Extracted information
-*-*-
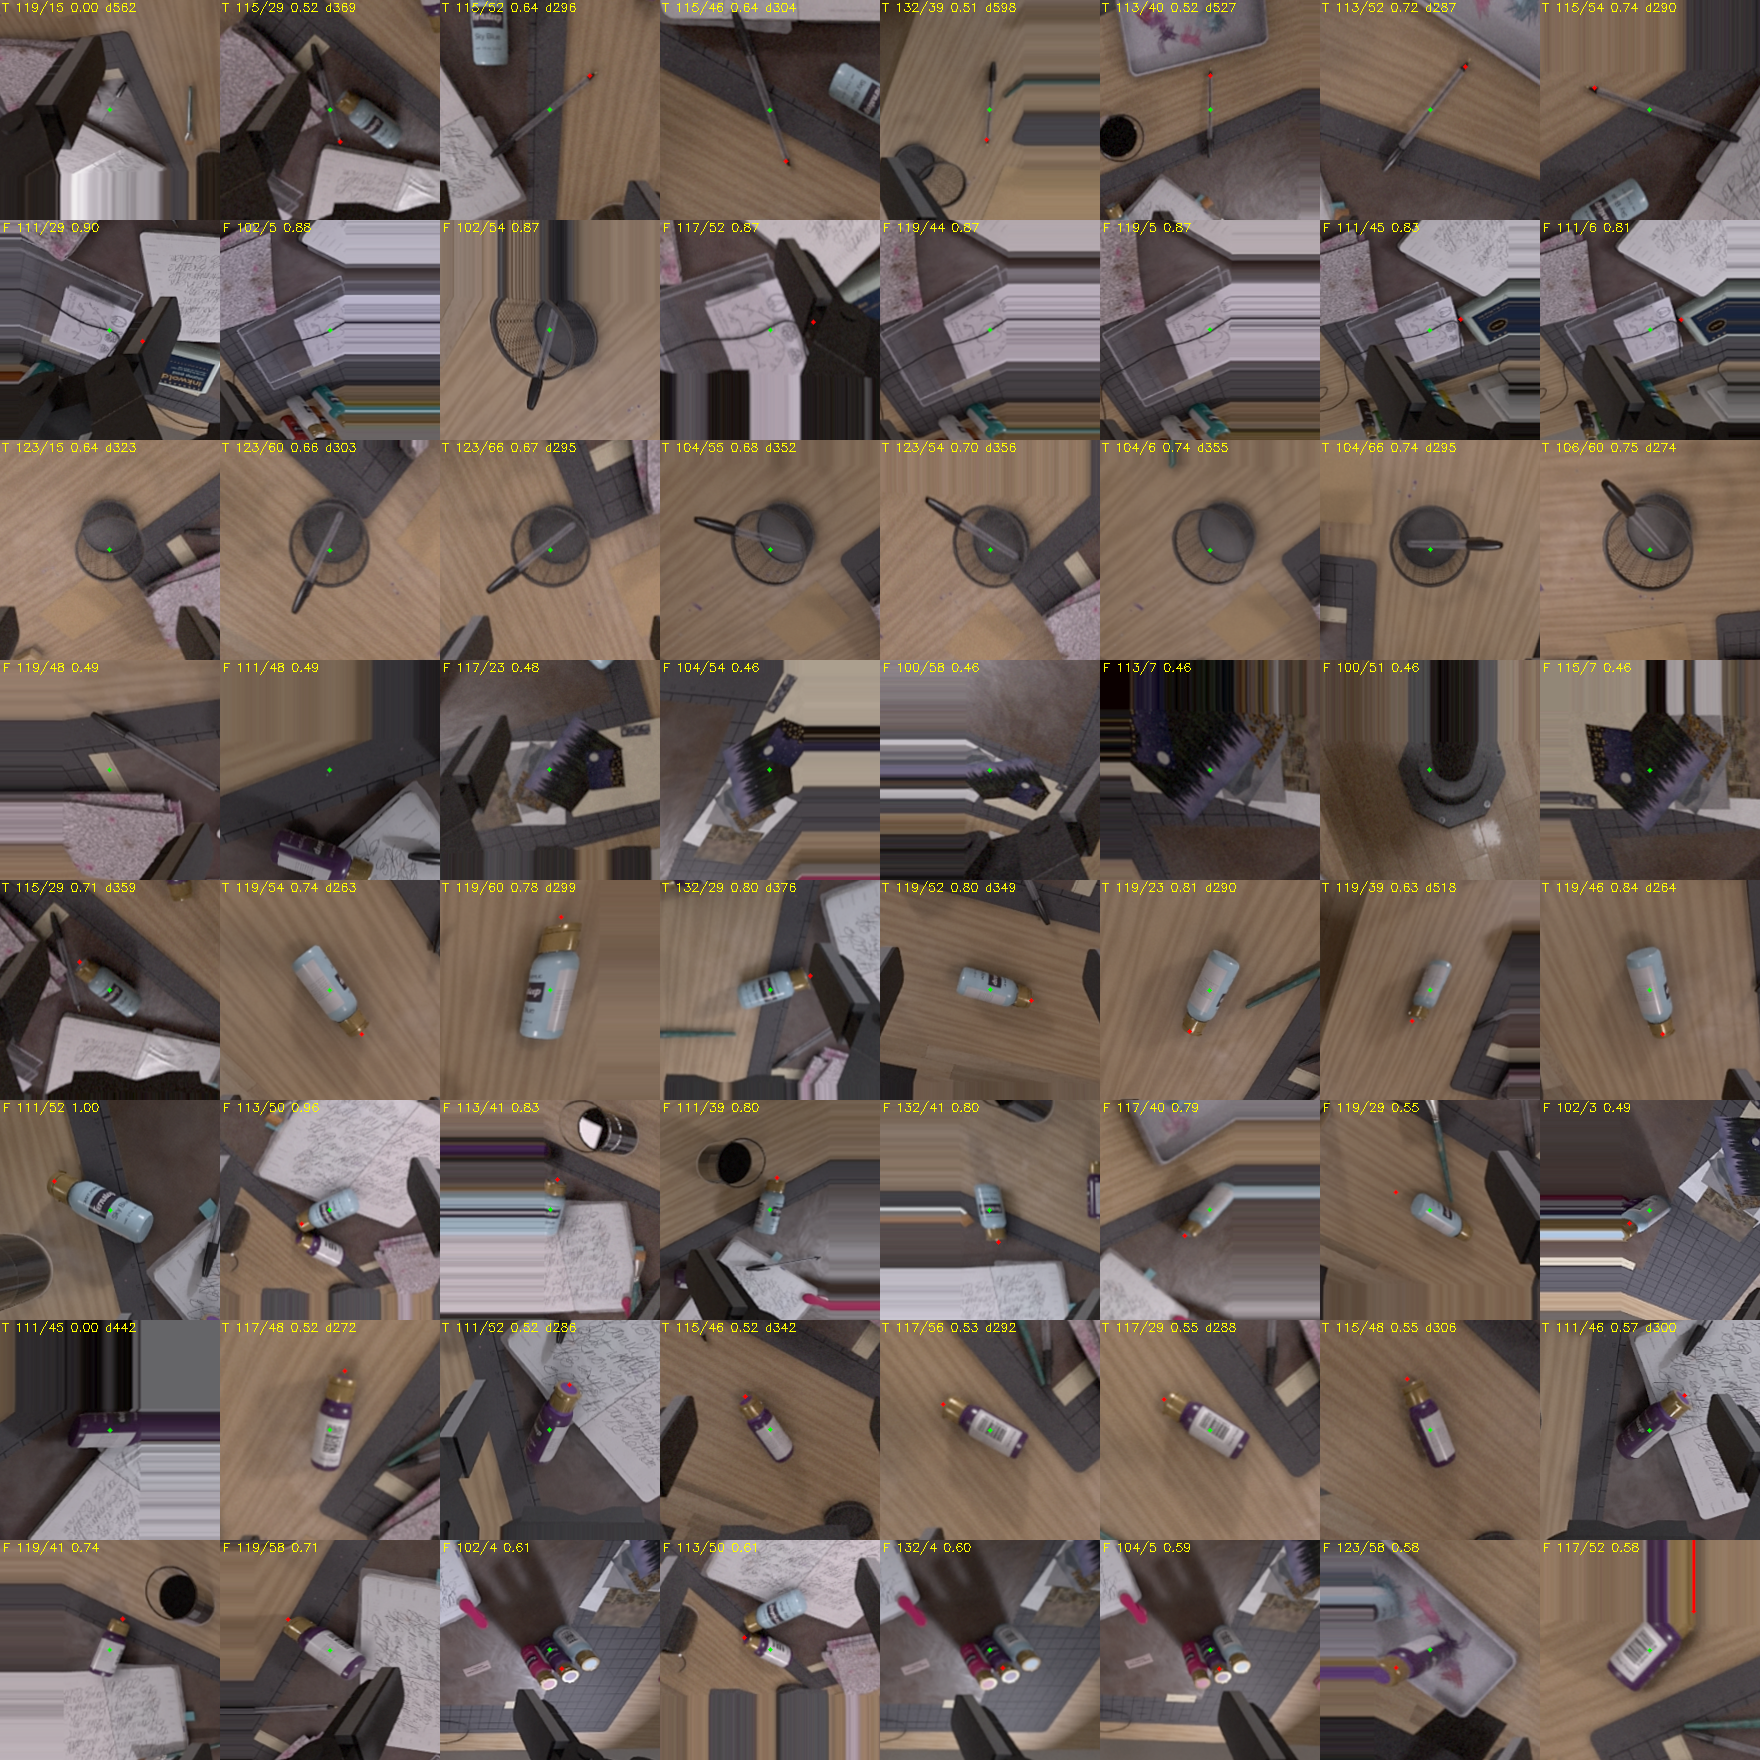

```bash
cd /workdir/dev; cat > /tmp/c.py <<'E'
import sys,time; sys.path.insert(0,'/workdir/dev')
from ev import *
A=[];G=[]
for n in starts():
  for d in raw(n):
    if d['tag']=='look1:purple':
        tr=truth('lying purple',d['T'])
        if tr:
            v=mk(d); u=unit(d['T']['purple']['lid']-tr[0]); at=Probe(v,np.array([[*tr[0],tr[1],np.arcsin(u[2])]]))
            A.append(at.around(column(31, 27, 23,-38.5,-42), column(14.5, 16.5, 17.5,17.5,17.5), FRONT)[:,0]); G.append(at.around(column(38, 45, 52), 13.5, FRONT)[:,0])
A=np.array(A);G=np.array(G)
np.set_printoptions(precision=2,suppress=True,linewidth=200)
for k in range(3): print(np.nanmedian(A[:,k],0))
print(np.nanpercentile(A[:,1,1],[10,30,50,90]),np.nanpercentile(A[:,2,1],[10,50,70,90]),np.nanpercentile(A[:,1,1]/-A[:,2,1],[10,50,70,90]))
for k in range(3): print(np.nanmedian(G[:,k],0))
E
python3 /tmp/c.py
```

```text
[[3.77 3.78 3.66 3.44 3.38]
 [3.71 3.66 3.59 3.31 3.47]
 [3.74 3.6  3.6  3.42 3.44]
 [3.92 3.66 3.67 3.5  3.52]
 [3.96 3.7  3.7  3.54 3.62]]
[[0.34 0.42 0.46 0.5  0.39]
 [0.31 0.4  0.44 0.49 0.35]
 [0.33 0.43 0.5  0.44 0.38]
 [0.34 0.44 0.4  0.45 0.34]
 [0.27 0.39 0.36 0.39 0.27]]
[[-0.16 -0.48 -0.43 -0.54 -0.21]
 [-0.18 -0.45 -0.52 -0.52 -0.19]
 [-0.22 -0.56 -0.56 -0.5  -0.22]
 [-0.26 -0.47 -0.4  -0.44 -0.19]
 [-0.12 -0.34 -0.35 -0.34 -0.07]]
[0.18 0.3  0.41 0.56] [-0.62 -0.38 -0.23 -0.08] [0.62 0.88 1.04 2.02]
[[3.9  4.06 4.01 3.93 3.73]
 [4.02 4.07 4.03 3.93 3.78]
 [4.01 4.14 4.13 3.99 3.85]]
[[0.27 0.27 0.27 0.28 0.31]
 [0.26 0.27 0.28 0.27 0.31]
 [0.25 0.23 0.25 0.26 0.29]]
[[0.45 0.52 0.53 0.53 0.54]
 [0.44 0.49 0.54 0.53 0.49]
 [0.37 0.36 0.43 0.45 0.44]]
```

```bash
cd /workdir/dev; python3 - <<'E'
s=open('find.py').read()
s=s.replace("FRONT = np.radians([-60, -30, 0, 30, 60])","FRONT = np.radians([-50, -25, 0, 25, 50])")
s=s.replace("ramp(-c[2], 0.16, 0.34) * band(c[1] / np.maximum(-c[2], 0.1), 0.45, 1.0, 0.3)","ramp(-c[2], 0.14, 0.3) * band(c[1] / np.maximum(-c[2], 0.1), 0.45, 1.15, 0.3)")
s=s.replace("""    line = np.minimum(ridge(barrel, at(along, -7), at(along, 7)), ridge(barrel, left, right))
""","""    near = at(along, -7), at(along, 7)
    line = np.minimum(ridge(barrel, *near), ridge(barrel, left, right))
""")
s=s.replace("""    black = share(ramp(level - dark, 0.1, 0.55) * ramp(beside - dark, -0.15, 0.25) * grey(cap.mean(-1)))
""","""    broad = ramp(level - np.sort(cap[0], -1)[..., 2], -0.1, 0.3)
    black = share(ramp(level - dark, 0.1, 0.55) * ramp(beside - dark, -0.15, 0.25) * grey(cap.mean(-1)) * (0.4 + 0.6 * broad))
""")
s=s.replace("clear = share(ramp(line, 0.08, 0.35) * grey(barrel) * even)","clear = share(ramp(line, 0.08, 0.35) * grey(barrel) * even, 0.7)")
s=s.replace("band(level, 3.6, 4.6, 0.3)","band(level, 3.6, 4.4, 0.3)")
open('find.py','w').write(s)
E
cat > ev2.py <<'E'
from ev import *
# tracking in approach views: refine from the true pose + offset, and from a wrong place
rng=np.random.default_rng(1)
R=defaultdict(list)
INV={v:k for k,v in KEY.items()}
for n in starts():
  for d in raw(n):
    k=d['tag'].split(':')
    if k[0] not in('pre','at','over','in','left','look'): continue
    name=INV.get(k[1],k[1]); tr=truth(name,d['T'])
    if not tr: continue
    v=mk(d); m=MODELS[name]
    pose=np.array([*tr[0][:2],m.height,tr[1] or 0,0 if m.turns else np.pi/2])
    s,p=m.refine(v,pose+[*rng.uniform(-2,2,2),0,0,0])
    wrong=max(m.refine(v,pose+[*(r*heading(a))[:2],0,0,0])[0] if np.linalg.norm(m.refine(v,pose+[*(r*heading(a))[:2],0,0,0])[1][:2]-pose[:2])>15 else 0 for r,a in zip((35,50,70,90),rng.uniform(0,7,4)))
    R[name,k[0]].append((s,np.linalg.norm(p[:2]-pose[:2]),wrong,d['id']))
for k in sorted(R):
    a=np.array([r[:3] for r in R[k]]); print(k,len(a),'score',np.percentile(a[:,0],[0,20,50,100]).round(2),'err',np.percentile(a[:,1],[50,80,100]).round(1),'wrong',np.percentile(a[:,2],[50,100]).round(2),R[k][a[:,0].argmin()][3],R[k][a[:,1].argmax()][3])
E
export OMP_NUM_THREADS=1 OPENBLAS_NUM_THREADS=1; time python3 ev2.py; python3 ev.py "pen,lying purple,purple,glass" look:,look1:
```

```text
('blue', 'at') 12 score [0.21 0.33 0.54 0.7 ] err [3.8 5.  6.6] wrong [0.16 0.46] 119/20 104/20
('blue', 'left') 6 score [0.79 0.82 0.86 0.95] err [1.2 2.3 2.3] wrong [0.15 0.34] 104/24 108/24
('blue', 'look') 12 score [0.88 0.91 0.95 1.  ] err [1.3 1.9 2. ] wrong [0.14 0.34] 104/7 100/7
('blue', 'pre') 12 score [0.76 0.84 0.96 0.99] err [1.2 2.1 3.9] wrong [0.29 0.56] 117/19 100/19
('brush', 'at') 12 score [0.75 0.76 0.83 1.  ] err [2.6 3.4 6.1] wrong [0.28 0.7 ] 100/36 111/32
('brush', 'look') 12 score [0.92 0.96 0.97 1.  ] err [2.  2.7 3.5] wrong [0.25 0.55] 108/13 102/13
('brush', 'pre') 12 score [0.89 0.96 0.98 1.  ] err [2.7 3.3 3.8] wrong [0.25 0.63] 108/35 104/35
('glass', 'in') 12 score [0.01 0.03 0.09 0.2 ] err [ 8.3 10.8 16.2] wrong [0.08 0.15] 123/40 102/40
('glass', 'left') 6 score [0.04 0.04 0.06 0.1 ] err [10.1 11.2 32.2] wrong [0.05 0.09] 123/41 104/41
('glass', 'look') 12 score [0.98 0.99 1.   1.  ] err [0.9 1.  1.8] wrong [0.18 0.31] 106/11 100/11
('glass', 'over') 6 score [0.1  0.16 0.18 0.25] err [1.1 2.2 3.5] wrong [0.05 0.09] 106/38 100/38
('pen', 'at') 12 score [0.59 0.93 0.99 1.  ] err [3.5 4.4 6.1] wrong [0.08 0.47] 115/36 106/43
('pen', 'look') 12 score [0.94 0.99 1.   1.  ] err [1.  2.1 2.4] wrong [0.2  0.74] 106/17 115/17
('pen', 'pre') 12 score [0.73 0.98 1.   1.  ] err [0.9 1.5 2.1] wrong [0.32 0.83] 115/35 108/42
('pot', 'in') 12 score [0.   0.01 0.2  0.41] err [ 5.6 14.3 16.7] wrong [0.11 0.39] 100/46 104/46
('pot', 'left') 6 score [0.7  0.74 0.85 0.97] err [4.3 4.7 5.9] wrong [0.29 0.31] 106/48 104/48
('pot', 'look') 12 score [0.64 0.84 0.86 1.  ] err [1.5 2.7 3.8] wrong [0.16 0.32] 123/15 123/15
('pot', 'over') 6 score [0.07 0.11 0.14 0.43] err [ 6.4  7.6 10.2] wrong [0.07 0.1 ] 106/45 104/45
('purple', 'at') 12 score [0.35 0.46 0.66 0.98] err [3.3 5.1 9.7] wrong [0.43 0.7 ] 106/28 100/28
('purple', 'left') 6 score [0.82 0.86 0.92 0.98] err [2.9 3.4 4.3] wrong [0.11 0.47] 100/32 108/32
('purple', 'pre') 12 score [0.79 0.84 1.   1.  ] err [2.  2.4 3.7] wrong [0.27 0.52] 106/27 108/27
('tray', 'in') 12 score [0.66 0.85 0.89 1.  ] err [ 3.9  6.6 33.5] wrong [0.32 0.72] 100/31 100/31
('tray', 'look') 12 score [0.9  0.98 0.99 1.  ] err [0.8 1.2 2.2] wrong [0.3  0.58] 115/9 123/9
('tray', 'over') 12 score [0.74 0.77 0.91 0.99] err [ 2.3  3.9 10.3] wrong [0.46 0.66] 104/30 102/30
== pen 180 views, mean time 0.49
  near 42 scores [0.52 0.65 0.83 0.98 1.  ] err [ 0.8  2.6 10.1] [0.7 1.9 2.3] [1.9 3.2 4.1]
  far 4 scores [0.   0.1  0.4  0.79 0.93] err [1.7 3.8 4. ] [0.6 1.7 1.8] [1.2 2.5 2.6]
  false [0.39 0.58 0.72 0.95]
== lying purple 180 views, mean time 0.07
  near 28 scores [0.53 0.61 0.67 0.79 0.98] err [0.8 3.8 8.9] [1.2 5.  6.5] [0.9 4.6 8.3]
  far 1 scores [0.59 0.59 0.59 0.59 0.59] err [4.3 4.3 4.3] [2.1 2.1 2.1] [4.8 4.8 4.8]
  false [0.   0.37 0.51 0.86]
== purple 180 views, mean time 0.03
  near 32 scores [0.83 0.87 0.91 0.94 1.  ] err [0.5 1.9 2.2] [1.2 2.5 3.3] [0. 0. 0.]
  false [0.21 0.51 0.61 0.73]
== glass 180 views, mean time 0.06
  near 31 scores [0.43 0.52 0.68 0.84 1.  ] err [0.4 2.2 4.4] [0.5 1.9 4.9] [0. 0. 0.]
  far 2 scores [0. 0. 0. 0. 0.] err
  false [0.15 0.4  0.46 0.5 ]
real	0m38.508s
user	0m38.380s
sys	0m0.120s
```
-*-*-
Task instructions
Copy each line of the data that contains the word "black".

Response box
s=s.replace("""    black = share(ramp(level - dark, 0.1, 0.55) * ramp(beside - dark, -0.15, 0.25) * grey(cap.mean(-1)))
    black = share(ramp(level - dark, 0.1, 0.55) * ramp(beside - dark, -0.15, 0.25) * grey(cap.mean(-1)) * (0.4 + 0.6 * broad))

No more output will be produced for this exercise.